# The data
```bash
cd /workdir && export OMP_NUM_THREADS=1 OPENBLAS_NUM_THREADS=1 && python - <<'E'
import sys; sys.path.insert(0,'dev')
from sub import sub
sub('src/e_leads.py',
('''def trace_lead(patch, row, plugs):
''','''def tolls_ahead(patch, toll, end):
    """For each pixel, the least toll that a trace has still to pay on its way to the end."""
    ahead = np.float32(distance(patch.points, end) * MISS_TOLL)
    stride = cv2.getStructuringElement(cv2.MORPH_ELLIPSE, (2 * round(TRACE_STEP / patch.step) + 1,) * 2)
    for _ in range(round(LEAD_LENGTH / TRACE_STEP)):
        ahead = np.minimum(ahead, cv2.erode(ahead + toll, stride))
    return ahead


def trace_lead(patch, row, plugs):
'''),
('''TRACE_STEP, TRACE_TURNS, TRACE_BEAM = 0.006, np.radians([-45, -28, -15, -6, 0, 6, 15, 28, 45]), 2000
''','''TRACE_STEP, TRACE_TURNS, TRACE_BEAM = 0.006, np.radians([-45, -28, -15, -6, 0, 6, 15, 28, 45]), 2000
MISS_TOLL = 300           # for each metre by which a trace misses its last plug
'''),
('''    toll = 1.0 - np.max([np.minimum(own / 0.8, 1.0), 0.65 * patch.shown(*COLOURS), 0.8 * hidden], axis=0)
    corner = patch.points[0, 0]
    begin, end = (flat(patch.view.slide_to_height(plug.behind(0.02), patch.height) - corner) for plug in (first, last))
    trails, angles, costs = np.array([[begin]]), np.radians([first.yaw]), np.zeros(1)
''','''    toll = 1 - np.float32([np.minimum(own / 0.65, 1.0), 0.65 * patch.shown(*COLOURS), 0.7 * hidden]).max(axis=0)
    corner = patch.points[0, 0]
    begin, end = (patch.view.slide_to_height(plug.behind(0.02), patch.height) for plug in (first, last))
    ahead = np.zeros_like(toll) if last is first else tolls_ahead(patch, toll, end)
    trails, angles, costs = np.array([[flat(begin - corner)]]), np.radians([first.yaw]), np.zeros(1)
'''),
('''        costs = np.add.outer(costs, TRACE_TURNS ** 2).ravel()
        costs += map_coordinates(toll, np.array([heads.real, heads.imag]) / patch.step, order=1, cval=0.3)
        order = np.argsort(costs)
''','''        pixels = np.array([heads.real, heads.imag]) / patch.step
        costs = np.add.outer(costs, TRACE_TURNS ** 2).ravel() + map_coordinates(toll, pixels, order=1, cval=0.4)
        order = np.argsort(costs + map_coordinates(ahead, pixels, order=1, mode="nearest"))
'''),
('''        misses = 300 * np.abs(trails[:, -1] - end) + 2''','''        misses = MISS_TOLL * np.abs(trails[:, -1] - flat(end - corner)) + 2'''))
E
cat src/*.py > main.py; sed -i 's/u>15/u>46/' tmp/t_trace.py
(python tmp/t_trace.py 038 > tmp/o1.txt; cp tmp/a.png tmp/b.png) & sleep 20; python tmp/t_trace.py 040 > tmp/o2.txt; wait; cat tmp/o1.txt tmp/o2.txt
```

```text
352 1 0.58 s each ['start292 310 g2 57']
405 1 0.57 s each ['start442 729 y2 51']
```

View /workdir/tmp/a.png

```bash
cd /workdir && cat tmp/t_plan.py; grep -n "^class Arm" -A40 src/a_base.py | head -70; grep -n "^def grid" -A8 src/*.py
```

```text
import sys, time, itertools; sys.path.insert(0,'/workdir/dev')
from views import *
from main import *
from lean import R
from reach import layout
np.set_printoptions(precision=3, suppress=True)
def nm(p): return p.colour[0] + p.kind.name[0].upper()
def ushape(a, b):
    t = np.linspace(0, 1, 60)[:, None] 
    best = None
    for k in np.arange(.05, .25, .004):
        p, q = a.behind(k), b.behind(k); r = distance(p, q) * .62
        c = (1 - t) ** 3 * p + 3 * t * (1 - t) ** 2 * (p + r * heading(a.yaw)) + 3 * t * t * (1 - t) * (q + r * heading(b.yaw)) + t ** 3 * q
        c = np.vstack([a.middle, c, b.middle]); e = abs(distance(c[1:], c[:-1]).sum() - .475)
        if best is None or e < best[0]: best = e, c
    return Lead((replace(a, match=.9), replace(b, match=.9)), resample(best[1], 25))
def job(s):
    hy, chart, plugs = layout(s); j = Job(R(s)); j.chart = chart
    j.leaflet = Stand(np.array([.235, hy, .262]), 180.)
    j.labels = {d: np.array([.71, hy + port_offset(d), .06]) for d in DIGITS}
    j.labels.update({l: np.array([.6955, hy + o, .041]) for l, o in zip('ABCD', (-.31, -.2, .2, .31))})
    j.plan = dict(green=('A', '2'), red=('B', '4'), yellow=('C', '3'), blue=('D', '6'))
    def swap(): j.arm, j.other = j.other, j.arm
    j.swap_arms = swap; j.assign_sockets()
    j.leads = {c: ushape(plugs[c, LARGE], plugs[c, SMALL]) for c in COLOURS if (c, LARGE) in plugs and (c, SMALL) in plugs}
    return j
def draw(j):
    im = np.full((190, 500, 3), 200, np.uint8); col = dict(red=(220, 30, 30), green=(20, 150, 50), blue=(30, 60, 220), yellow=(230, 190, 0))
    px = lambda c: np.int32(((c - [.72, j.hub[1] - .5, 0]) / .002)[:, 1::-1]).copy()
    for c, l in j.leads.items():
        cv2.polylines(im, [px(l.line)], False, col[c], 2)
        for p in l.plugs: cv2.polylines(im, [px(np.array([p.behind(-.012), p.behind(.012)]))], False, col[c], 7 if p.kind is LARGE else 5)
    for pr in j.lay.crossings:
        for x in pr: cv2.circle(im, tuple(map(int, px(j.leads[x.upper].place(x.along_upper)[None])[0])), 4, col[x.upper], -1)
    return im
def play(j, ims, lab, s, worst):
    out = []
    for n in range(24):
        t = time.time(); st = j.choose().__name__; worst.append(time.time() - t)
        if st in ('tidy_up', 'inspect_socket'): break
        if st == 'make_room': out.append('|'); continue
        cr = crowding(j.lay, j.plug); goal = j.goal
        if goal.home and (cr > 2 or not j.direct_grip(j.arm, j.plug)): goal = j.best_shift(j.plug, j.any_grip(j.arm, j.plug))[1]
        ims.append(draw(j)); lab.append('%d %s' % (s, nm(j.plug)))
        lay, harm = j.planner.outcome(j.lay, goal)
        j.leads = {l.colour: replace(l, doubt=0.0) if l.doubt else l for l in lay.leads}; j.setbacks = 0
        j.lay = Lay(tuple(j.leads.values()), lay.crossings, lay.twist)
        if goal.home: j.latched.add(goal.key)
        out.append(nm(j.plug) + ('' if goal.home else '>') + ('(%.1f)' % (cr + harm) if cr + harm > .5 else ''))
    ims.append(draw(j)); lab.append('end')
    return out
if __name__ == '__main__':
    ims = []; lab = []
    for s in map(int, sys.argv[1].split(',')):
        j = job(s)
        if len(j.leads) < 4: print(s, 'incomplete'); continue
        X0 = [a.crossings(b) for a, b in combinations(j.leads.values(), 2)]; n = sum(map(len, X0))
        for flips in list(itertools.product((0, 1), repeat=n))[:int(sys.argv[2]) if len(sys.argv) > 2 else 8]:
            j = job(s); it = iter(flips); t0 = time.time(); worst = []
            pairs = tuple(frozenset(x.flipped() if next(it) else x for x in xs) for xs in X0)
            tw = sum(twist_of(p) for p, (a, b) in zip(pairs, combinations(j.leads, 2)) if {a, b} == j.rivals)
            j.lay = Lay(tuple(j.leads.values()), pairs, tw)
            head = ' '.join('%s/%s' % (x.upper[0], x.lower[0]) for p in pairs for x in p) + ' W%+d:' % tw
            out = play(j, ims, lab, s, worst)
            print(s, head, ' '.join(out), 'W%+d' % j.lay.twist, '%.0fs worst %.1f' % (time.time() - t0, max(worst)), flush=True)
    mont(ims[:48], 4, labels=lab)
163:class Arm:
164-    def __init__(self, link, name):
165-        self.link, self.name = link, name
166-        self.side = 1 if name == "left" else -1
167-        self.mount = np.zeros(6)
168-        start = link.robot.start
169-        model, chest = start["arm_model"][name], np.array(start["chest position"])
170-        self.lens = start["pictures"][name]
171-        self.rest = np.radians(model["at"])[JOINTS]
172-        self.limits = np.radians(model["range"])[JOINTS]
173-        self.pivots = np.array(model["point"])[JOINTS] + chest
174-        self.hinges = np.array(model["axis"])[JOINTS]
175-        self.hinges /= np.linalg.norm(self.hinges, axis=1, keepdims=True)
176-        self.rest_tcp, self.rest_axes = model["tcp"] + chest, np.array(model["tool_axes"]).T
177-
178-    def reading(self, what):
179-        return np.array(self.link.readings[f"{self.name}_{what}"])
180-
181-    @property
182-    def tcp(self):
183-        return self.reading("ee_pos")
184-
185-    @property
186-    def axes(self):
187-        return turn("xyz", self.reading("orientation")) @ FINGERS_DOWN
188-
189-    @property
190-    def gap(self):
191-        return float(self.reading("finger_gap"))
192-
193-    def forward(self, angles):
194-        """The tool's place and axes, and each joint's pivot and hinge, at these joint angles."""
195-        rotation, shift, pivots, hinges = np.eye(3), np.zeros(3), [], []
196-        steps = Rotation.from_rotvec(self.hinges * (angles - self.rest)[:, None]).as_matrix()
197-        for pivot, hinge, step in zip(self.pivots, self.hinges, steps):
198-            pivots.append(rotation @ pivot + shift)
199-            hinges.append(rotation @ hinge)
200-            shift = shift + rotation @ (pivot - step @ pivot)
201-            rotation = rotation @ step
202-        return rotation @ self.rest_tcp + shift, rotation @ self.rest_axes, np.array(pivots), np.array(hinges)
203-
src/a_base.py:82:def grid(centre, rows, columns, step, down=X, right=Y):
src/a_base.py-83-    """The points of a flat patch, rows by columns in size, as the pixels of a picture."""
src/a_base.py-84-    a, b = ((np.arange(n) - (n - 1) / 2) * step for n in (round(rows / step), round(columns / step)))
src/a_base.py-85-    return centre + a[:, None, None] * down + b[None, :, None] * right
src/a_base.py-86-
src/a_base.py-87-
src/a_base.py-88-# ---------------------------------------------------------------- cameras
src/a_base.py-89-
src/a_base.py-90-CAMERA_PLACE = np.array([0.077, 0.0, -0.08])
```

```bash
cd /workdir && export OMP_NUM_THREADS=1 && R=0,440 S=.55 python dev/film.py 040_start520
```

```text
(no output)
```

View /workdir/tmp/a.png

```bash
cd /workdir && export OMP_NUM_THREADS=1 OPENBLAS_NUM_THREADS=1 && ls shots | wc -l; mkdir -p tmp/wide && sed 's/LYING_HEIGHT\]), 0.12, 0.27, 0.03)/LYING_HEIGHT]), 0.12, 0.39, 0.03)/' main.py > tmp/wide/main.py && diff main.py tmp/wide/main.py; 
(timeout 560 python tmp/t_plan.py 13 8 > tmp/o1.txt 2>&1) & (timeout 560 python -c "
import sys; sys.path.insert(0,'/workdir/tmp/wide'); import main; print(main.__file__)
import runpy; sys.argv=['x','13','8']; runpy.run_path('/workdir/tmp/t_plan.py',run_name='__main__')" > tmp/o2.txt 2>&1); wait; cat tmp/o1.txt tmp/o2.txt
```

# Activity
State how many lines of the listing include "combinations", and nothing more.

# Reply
2